沉星将绿荞跟禾穗遣了出去,侧耳听她们确实已经退到殿外并关好了门,这才几步走到山茶榻前坐了,握住她的手,面上因激动与急切而微微泛着红。
“山茶,打起点儿精神来,我来是有好事要告诉你!”
山茶冷漠无神的眼珠燃起了一丝光彩,带着几分期盼与问询望向沉星。
沉星俯身贴在她耳边低低地说:“三哥说,三日后二哥会离开王廷去铁马营演兵,到时候三哥会想法子弄开你这里的人,把你送出去。”
山茶的双目倏地亮起炯炯的光,不由自主地紧紧抓住沉星的手:“星,你说的是真的?”
沉星使劲点了下头:“真的。三哥不忍心你这个样子,我们也帮不了你别的,只能走这条路了。他已经为你准备好了一套侍卫的衣服靴帽,还有些我给你的衣物细软。”
山茶喜极而泣,拉着沉星的手不住摇晃:“星,你跟季王殿下的大恩,叫我怎么报!”
沉星心里百感交集,只揽住她的肩不停地拍着,不知说什么好。半晌突然想起来,扶着她的肩、盯住她的眼睛:“你若想到时顺顺利利地离开这里,必须答应我们一件事。”
山茶微微一怔,便连忙点头:“我什么都听你们的,你说!”
“这三天,你要好好吃饭休息。否则,到时就算我们把你救出去,你没有体力和精神,也根本跑不远,还是会被抓回来。”
山茶连连点头:“好,我吃!我一定会养足精神,放心。”
“这就好。只是,为了不引人注意,到时我就不方便跟着送你走了,三哥一个人带你出去,但也不便远送。你可想好了去处?”
山茶脸上的喜色凝住,目光黯淡了下去。
是啊,去处。家破人亡,举目无亲,她的去处究竟在哪里?
她记得曾听娘说过,他们一家原本是中原人。她爹余远丘本是中原的军士,还未成亲时,在一次中原与车渠的交战中受伤被俘,被押到了车渠。
车渠王阿努图爱他勇猛健硕、人材俊伟、武艺不俗,便想将他收为己用,以金银财帛相诱,又把刚从中原边境掳来的一名美貌女子名唤青镜者,赏给他为妻。

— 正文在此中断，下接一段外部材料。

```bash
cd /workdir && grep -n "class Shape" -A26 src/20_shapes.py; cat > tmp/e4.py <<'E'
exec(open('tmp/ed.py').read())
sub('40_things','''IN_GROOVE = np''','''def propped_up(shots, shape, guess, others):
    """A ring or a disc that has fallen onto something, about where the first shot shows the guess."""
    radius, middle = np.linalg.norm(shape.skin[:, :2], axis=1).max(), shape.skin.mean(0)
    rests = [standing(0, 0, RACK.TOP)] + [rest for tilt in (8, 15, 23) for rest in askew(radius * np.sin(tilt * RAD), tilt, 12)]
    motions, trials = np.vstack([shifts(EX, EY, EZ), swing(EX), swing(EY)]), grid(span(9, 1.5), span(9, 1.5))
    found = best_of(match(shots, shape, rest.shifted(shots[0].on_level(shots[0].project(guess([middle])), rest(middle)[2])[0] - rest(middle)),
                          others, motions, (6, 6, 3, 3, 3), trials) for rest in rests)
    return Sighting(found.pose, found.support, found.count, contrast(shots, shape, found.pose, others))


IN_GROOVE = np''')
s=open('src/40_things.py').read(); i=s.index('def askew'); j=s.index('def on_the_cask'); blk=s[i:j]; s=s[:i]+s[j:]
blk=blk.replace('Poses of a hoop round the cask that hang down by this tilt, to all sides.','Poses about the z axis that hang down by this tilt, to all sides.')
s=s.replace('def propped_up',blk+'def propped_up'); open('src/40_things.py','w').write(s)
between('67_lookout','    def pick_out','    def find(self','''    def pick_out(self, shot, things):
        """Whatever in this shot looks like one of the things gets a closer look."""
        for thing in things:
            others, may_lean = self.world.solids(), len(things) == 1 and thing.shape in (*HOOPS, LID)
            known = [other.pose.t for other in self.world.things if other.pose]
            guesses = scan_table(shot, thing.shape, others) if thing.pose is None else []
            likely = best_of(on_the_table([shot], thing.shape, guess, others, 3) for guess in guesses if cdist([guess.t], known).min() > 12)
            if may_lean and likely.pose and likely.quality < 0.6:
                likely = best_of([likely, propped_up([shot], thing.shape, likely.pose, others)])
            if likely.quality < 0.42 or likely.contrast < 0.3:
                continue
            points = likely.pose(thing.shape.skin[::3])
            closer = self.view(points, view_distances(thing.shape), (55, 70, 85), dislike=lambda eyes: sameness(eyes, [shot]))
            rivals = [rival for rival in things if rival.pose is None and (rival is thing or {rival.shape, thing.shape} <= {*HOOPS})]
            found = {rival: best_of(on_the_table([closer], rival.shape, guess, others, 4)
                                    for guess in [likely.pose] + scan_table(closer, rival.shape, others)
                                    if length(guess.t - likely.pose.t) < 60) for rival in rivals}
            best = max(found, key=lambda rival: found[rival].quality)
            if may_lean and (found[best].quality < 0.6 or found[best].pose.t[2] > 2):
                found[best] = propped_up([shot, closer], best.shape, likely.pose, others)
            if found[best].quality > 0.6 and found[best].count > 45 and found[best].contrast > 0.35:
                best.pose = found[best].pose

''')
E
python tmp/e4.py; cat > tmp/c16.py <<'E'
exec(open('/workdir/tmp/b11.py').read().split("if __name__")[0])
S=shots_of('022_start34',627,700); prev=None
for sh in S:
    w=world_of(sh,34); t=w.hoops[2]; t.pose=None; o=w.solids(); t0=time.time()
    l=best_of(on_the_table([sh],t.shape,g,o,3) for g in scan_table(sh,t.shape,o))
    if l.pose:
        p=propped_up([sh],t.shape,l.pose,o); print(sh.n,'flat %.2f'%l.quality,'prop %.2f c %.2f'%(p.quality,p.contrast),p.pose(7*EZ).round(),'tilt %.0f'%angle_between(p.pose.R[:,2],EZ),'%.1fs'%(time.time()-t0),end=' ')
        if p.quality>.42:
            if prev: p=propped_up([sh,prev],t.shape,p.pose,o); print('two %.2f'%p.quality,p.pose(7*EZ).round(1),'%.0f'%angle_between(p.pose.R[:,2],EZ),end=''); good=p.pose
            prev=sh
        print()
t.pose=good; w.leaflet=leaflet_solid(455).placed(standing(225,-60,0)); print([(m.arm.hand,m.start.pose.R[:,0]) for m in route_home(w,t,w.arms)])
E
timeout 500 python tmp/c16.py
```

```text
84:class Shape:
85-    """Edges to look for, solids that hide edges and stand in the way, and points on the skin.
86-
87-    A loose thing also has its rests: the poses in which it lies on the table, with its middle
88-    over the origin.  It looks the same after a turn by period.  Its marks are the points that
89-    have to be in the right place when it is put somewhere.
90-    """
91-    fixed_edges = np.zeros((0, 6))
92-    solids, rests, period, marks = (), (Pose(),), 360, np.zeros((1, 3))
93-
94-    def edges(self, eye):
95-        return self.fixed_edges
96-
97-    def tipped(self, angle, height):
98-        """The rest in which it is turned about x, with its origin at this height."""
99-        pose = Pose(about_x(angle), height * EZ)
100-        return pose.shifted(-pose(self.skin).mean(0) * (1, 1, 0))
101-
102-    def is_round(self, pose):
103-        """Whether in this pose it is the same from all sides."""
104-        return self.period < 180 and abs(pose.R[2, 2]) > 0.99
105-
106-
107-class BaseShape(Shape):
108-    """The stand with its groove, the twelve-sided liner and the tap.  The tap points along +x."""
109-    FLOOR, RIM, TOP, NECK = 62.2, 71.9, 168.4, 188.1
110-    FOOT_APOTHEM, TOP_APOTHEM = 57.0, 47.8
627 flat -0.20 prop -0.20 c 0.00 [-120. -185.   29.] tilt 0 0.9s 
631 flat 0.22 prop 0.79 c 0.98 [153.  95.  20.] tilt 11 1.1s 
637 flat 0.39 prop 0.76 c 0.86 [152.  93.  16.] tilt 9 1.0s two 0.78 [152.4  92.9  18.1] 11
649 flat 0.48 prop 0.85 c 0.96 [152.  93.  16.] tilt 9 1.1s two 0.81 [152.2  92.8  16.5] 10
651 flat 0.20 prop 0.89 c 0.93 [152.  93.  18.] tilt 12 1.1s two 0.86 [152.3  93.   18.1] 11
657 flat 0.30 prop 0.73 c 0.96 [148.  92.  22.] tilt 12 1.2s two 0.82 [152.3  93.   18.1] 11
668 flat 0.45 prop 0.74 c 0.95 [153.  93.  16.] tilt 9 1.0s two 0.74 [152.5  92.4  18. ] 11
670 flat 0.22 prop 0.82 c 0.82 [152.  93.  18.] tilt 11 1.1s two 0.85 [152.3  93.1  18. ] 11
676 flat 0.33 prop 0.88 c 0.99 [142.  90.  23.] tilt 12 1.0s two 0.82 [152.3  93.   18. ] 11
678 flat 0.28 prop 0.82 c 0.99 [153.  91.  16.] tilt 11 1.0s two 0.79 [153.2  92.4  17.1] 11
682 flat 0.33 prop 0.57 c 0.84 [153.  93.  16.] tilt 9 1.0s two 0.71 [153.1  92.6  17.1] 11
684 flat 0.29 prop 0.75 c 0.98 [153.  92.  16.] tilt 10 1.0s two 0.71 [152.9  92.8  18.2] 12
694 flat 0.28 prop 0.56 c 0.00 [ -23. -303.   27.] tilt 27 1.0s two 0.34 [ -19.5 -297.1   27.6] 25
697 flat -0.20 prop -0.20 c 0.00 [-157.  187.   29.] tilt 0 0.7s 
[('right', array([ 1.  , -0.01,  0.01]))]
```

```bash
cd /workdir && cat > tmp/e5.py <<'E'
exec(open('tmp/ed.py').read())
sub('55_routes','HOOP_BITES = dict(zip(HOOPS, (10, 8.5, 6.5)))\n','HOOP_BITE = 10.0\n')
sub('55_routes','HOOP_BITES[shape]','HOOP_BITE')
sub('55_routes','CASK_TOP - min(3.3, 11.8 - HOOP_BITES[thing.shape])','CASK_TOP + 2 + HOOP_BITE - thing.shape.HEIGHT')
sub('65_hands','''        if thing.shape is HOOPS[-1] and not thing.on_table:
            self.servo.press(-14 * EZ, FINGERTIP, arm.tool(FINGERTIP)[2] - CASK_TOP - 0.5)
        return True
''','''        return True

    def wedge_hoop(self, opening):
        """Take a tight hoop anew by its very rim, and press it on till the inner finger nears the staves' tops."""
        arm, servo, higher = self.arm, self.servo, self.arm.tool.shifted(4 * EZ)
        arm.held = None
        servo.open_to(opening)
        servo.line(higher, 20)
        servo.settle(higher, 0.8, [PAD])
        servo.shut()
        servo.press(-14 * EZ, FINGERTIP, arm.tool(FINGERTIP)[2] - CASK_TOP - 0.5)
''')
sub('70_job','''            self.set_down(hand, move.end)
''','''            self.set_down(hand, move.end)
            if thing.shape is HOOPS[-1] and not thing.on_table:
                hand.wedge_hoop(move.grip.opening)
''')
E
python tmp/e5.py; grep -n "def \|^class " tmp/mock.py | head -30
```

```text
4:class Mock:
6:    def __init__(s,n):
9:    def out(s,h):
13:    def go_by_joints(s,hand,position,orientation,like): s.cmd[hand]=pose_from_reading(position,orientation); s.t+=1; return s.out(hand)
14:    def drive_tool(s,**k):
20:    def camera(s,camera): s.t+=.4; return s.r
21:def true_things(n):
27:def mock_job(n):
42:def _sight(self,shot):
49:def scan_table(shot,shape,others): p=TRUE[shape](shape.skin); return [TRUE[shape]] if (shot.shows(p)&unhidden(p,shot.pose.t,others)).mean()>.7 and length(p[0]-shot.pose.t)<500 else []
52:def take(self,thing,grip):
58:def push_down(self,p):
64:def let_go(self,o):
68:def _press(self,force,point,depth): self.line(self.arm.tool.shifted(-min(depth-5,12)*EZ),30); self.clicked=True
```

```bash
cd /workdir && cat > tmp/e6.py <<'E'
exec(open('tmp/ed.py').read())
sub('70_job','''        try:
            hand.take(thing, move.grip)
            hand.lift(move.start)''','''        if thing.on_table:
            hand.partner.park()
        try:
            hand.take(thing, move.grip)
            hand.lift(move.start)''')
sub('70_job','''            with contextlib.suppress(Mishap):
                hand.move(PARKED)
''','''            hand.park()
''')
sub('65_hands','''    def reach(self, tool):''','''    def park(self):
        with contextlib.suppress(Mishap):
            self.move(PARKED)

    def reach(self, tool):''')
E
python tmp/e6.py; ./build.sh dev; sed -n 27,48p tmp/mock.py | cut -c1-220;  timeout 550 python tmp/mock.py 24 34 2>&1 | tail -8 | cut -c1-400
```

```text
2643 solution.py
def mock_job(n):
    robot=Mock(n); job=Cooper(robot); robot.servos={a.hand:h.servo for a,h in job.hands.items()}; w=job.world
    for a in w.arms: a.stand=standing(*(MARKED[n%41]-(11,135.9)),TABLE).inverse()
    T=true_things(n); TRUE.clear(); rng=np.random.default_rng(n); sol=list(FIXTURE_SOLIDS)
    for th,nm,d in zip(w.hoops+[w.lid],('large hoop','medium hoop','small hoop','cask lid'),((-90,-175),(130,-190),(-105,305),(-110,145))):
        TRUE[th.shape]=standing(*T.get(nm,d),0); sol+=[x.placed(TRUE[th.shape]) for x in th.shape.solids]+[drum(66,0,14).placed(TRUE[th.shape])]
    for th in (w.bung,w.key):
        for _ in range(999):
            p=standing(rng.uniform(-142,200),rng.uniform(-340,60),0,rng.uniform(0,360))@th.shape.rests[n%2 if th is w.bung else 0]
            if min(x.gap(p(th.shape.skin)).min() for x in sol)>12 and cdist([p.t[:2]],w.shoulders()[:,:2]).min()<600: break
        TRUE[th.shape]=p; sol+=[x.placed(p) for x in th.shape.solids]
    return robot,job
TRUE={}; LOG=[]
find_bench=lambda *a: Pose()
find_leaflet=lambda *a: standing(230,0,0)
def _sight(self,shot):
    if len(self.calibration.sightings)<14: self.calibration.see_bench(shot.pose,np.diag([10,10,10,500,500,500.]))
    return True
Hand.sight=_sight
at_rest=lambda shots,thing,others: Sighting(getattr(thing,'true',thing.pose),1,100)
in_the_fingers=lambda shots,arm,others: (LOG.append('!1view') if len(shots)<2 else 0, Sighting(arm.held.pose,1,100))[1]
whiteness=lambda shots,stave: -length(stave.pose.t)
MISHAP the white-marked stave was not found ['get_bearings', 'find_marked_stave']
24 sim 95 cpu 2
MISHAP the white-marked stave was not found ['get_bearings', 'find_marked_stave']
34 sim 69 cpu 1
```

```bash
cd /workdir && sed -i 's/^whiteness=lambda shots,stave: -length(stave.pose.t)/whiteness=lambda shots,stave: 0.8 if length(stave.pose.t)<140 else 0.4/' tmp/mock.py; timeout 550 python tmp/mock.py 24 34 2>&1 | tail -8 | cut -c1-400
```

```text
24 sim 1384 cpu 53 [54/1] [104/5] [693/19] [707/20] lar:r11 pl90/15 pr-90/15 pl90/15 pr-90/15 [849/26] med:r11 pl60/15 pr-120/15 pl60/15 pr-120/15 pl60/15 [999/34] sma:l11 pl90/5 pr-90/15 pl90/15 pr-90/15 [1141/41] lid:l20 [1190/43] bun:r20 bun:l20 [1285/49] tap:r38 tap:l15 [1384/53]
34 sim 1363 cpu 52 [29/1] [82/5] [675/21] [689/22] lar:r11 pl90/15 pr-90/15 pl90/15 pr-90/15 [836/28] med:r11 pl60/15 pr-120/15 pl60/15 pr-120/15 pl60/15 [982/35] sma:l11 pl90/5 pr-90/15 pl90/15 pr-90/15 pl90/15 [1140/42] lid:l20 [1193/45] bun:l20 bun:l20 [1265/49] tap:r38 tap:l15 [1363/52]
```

余远丘本以为必死,却突然得了这从天而降的好事,如何不肯,于是变节,向车渠王称降,并凭着自己对中原军队的了解,为车渠立了几次大功,获取了车渠王的信任,让他做了车渠与西夜边境南鹘关的守将。
说起来,余远丘也算是中原的叛徒跟败类,中原人对其恨之入骨,扬言若抓到他,定会将他碎尸万段。是以当他暗杀百里获意图邀功避祸却遭失策之后,誓死也不敢逃回中原,只得惶惶然如丧家之犬,躲进原车渠的属地礡山。
可如今哪里还有车渠?这借来的国,也早已不存在。目之所及,除了中原,便是西夜。
茫茫天地,竟没有她可去的容身之所。
爹啊爹,这莫非都是你叛国害人的报应!
许久,她下定了决心般抬起头,迎上沉星关切、探询的目光,低声而笃定地说:“从哪里来,仍回哪里去。”
沉星吃惊地瞪大眼望着她:“你要回礡山?”
“是。我无处可去,礡山是我唯一的去处。”
“那万一……”
“没有万一!只要能离开这里,我死也瞑目了。能死在礡山,已经是我最好的归宿。放心,我不会再像当初那么毫无准备、措手不及了。如果百里玄月真的追着找到那里,我拼了一死也绝不会再被他抓回来。”
沉星叹息一声,说:“也罢。既这样,我也不多劝你了。我和三哥会想法子,尽量不让二哥找到那里去。”
“多谢你,星,你的恩情,我……”
“好了,快别说这些了。”沉星一阵心酸,听不得她再说这些话,慌忙打断:“我知道你不想再跟这里有瓜葛。可是,以后你连我跟思和三哥也不愿意见了吗?我们……可以偷偷去看你吗?你放心,我们一定死守秘密,绝不会让任何人发现。”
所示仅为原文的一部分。